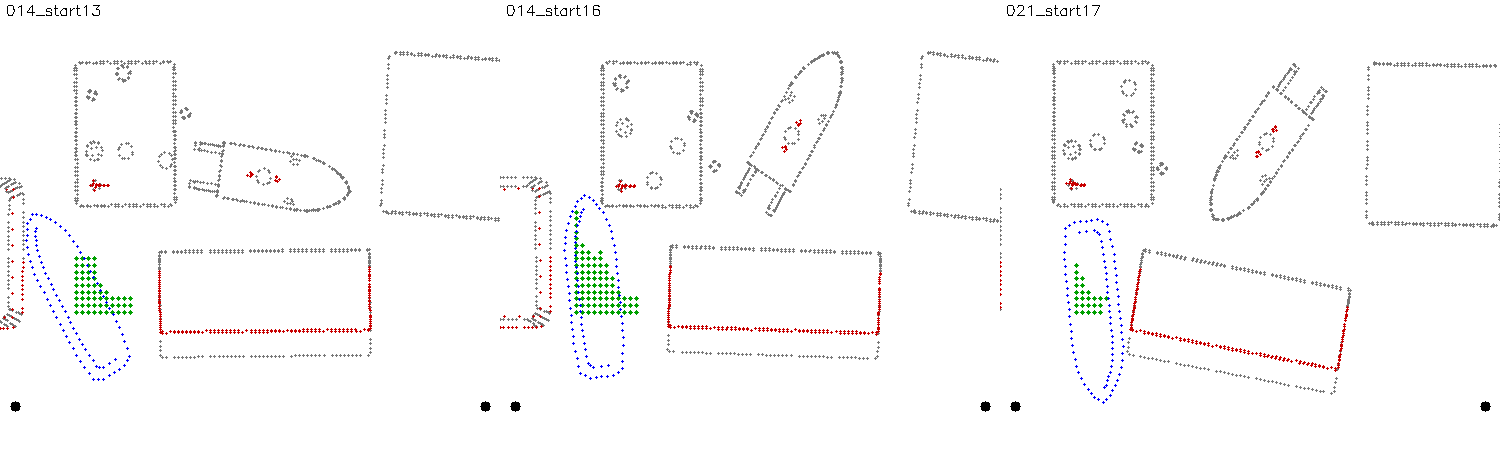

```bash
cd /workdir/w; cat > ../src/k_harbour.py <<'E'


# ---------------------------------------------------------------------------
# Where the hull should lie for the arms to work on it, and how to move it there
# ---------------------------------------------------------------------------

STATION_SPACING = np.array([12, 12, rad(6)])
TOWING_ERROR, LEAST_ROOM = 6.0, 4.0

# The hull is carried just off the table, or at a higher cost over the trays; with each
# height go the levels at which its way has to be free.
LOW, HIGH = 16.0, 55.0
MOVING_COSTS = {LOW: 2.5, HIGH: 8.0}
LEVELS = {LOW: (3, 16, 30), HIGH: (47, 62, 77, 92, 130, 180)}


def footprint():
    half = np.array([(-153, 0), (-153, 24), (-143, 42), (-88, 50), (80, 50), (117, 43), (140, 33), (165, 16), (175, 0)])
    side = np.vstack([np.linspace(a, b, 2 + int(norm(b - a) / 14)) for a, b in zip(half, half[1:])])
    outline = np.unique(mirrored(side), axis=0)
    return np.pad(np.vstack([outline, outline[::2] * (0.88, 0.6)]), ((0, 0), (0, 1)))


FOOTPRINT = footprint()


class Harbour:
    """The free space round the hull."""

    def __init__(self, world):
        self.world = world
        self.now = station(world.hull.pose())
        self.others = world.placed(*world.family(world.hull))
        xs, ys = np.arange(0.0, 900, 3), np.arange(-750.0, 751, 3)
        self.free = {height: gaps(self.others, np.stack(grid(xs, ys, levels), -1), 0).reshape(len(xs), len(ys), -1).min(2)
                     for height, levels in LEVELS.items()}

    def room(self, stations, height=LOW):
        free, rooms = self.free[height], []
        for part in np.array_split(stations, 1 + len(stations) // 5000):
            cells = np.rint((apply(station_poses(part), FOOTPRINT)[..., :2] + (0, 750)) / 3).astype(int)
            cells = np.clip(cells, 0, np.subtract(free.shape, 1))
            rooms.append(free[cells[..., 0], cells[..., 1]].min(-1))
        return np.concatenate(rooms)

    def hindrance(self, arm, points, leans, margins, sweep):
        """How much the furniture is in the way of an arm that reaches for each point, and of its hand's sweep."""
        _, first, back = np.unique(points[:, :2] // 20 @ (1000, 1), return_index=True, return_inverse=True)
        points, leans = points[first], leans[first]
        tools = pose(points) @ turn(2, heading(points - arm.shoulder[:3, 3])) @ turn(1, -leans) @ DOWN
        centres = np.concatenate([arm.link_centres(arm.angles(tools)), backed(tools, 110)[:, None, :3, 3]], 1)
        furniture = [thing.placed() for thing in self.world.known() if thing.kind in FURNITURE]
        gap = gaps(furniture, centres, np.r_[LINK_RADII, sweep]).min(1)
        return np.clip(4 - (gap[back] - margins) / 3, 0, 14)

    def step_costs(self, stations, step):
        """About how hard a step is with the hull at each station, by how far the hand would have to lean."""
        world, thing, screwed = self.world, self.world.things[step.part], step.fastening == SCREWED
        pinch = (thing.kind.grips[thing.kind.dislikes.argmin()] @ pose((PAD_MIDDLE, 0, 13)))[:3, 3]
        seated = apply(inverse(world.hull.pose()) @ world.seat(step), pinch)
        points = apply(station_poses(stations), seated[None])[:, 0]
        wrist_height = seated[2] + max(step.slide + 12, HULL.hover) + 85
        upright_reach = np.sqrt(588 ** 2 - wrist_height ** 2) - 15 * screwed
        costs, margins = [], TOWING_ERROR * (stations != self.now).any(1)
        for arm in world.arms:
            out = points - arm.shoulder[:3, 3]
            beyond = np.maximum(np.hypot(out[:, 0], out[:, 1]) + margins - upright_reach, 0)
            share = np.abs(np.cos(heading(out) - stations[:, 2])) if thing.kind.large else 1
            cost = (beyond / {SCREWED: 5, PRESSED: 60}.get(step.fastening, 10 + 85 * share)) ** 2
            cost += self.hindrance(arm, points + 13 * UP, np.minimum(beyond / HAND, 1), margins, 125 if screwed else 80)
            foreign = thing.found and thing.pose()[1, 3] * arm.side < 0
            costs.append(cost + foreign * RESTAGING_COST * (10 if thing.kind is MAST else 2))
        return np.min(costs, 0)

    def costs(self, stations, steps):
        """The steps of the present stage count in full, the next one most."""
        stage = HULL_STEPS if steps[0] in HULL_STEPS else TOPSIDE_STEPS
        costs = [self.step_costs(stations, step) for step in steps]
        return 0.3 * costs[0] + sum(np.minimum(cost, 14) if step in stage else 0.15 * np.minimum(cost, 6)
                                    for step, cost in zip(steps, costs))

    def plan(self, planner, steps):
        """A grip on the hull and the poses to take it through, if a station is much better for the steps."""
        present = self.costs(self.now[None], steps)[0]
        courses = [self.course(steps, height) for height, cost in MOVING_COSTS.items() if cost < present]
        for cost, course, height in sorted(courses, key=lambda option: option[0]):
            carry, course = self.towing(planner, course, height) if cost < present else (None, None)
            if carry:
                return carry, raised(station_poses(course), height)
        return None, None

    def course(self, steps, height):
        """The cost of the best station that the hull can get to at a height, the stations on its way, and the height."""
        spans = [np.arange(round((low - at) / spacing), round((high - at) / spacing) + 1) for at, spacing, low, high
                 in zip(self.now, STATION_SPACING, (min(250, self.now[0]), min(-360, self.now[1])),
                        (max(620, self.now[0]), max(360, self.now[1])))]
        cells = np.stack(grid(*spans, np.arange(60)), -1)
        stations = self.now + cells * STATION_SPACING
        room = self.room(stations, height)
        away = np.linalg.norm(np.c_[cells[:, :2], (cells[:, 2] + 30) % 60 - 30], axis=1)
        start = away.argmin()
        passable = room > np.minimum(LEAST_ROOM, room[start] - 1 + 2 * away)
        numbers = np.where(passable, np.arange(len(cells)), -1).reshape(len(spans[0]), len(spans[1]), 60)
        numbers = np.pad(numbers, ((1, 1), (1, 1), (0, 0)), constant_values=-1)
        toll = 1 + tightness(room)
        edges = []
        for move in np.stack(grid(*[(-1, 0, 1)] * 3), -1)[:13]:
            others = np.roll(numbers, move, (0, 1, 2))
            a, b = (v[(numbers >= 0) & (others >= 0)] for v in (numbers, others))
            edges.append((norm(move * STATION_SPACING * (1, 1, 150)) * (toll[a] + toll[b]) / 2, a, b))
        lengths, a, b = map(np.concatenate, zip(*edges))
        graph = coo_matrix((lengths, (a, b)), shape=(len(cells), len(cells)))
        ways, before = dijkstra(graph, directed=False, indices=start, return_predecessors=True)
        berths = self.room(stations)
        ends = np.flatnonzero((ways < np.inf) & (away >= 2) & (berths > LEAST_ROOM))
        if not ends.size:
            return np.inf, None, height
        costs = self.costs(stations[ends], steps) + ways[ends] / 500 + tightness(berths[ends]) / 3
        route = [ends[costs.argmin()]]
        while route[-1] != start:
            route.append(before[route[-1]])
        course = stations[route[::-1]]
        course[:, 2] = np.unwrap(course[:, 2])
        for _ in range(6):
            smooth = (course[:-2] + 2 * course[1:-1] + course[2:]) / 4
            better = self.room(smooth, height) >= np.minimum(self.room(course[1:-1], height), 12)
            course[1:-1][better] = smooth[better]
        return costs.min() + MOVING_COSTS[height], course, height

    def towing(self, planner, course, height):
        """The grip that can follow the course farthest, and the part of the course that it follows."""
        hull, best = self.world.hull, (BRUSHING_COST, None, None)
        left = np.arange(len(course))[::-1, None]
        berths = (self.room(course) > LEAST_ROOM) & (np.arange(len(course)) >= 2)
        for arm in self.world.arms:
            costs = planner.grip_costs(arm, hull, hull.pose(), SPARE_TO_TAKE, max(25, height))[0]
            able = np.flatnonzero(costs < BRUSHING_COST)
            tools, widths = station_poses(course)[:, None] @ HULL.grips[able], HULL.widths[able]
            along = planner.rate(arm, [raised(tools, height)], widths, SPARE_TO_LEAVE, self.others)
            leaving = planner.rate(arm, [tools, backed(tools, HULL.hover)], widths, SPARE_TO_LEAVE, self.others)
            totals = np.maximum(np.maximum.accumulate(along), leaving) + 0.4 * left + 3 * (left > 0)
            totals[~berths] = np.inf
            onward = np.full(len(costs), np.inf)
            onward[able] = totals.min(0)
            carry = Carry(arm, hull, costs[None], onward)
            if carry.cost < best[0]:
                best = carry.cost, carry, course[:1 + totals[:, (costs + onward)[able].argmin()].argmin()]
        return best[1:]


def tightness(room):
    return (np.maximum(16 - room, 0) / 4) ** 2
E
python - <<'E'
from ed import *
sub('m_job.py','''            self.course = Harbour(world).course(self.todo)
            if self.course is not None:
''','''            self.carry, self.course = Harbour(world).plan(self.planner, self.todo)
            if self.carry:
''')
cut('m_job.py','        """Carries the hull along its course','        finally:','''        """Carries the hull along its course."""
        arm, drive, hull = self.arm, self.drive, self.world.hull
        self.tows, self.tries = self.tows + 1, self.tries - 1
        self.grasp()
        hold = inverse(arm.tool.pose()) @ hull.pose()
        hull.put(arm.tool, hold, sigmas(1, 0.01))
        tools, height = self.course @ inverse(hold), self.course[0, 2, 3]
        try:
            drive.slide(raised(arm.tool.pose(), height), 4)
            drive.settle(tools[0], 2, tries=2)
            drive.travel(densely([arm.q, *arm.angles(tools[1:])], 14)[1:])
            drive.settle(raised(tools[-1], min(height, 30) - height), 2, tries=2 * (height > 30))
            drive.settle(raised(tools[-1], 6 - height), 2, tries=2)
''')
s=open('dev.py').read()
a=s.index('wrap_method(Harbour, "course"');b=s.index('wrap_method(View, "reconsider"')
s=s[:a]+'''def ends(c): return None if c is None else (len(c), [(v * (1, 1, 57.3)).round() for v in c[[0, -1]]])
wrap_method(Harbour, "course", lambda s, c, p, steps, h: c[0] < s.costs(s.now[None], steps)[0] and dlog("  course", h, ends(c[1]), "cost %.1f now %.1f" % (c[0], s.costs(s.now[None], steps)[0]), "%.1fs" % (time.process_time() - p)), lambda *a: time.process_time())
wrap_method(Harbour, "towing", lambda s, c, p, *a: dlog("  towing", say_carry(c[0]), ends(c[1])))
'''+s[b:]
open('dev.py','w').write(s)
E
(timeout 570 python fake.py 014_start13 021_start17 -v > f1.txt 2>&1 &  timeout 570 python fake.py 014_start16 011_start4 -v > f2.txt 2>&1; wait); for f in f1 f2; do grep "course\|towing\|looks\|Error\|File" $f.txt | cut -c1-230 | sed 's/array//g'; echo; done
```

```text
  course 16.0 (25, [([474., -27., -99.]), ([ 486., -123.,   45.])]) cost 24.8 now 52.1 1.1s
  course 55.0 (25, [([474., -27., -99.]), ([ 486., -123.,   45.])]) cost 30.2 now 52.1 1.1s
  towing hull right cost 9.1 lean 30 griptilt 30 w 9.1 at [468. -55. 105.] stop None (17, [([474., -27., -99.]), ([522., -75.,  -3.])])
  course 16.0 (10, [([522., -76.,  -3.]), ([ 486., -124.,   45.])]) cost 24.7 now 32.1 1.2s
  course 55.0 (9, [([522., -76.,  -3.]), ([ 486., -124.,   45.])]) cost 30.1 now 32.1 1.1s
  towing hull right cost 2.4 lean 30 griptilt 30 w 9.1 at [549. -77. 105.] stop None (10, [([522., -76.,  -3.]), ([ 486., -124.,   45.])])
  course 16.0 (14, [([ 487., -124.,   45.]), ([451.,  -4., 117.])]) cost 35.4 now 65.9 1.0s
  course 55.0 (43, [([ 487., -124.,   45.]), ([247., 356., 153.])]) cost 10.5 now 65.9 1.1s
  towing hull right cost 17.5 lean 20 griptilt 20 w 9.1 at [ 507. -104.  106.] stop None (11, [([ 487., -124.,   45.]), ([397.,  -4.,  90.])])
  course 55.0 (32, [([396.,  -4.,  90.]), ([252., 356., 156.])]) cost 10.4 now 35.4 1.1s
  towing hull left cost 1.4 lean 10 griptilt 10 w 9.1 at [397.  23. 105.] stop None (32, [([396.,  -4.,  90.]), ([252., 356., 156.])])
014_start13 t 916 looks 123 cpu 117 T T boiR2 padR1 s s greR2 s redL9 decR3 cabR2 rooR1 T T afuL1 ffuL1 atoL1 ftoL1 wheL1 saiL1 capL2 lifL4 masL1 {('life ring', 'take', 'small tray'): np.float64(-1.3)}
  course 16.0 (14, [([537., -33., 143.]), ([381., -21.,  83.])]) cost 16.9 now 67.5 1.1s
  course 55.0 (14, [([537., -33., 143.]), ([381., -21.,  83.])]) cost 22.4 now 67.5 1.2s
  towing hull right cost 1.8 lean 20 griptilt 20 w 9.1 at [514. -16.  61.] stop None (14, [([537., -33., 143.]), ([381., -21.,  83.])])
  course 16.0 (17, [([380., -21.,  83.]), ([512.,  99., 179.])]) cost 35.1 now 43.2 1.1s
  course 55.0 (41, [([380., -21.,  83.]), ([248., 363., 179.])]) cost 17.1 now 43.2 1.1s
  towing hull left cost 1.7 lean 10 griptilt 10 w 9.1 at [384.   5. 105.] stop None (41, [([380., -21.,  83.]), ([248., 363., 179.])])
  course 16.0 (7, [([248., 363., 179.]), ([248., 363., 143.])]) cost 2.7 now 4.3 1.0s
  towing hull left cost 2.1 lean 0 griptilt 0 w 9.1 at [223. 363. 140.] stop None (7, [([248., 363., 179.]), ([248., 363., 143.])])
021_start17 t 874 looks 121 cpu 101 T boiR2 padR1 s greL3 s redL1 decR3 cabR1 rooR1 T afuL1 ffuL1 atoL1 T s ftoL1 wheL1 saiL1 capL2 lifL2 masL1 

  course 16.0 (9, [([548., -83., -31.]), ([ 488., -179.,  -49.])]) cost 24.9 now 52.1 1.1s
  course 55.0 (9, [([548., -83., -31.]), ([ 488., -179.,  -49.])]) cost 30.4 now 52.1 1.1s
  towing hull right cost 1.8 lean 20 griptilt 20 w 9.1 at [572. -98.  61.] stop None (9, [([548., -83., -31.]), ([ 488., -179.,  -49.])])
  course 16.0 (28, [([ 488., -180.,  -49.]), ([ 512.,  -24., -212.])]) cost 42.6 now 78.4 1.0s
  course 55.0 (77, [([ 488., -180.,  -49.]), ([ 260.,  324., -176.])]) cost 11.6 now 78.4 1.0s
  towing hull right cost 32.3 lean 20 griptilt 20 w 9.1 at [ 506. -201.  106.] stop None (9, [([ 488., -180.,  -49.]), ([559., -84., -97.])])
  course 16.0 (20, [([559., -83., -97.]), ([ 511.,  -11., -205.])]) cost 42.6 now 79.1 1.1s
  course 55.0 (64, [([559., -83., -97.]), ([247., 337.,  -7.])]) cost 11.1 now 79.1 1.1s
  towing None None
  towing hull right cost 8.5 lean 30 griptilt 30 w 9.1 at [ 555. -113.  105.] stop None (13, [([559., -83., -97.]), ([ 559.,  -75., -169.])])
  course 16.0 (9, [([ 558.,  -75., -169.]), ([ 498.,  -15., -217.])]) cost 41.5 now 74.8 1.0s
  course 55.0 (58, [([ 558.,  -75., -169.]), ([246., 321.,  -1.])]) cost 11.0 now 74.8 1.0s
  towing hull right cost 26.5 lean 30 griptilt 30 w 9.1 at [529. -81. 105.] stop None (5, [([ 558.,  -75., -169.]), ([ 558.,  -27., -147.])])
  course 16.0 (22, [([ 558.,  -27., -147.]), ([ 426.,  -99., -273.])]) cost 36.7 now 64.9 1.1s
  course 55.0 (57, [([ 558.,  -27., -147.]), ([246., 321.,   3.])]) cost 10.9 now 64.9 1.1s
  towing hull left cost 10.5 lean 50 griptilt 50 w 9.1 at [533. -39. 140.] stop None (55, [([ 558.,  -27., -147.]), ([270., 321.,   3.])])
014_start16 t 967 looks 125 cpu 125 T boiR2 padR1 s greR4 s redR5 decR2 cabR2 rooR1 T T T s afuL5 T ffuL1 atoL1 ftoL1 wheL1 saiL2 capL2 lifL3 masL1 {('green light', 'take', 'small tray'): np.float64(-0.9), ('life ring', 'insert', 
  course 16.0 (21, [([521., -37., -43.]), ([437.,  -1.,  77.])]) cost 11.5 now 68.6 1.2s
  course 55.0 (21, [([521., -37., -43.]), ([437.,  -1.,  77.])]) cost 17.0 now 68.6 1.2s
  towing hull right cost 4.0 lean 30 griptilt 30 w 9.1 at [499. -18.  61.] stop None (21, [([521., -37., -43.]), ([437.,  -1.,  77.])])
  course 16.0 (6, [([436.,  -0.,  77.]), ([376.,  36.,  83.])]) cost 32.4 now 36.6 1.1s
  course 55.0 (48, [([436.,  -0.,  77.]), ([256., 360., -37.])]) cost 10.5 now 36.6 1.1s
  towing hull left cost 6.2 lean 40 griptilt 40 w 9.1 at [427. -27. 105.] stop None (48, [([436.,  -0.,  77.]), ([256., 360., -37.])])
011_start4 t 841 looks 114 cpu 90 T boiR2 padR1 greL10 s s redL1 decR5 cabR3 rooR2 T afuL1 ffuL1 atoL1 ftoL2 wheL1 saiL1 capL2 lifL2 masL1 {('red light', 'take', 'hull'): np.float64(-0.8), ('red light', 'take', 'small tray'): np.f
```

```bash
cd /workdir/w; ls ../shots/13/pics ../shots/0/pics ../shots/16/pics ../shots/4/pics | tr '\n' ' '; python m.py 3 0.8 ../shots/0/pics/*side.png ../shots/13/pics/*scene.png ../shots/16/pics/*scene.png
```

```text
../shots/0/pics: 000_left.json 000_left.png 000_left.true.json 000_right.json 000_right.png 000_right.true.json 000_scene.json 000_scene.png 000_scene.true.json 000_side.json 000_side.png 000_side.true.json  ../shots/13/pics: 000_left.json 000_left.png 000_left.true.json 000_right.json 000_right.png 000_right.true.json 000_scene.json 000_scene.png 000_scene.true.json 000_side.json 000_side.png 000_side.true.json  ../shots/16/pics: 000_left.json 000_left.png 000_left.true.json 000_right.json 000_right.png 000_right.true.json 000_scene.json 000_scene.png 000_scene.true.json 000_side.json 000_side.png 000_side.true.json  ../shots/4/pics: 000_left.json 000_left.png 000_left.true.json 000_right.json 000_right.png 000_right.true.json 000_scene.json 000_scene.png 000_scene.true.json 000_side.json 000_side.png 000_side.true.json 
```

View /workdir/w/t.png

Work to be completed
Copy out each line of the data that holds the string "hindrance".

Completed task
    def hindrance(self, arm, points, leans, margins, sweep):
            cost += self.hindrance(arm, points + 13 * UP, np.minimum(beyond / HAND, 1), margins, 125 if screwed else 80)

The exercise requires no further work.